Quand il évoque « les leaders ratés menant une politique ratée », Powell vise assurément l'Irak et, plus directement, Saddam Hussein. Le despote irakien a survécu à l'opération Tempête du désert, si bien survécu que le responsable de cette guerre Nintendo, Powell lui-même, ne jugera sa mission terminée qu'au moment où Bagdad passera sous un autre régime. On peut même redouter, sans verser dans la psychanalyse à bon marché, que Powell ressente comme une injure personnelle la résistance de Saddam Hussein. Ce qui accrédite quelque peu cette crainte, c'est que l'autre guerre conduite par les États-Unis contre une dictature et, qui plus est, contre un nettoyage ethnique n'a pas plus transformé les bases politiques de la Yougoslavie que celle de l'Irak. Powell, pourtant, a une pensée particulière pour Saddam Hussein, alors que la survie politique de Milosevic et la nouvelle expansion de ses thèses ne semblent préoccuper que médiocrement le nouveau secrétaire d'État américain. Ne concluons pas d'avance, mais gardons un oeil critique sur les risques que comporterait une vendetta personnelle. Pour farfelue qu'elle puisse sembler, l'hypothèse mérite au moins une évocation. Qu'on songe simplement à l'acharnement d'un Kennedy contre Cuba et son Lider Maximo.

Le troisième dossier mentionné par le nouveau secrétaire d'État américain soulève plus d'interrogations qu'il n'en calme. Powell a évidemment le devoir de réévaluer le déploiement des forces américaines à travers le monde et on ne lui reprochera pas de s'attaquer rapidement à cette tâche. En revanche, il ne fournit aucun indice quant aux critères qui vont encadrer et guider ce réexamen. On peut craindre, par exemple, en raison de l'« affection » du président Bush pour l'industrie pétrolière, que la définition des « intérêts américains » soit encore plus exorbitante que par le passé. On peut se demander également jusqu'où iront les États-Unis pour garder leur emprise sur l'OTAN et même pour empêcher l'Europe de se doter d'une force d'intervention rapide fonctionnant de façon autonome. On aimerait également savoir de Colin Powell si les États-Unis vont continuer à valoriser la vie du GI plus que celle des autres soldats et à s'en remettre aux autres pays des meurtrières opérations terrestres.Tout comme on voudrait que Powell dise si la protection du sol américain par un bouclier anti-missiles ramènera les États-Unis à l'isolationnisme qui prévalait jusqu'à Pearl Harbor. Réévaluer le déploiement des forces américaines à travers le monde n'a de sens que si, le plus rapidement et le plus clairement possible, Colin Powell fait savoir quelles valeurs et quels principes le guideront.

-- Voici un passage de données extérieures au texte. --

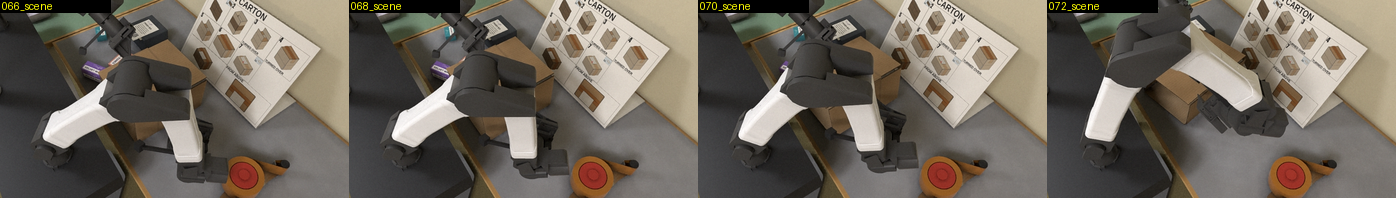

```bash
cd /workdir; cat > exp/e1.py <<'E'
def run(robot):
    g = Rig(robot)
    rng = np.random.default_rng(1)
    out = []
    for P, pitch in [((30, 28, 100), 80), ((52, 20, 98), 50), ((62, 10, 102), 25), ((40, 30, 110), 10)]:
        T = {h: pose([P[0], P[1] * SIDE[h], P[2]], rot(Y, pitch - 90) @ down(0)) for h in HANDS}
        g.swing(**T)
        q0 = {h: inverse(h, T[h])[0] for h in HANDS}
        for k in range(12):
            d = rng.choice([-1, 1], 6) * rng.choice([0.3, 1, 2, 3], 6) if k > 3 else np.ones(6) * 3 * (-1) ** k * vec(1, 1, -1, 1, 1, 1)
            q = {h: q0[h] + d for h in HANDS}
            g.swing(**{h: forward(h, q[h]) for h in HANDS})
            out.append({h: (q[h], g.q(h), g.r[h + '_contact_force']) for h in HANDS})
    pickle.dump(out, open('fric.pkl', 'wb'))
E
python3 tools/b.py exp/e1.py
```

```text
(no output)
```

Soyons quand même de bon compte. En raison des semaines gaspillées en arguties par la course à la présidence américaine, l'équipe du président Bush a moitié moins de temps qu'elle n'aurait dû en avoir pour s'initier aux complexités de la politique internationale et clarifier ses orientations. Dans ce contexte, il se peut que le nouveau Secrétaire d'État américain ait dit d'un coup ce qui aurait pu se segmenter. Il se peut.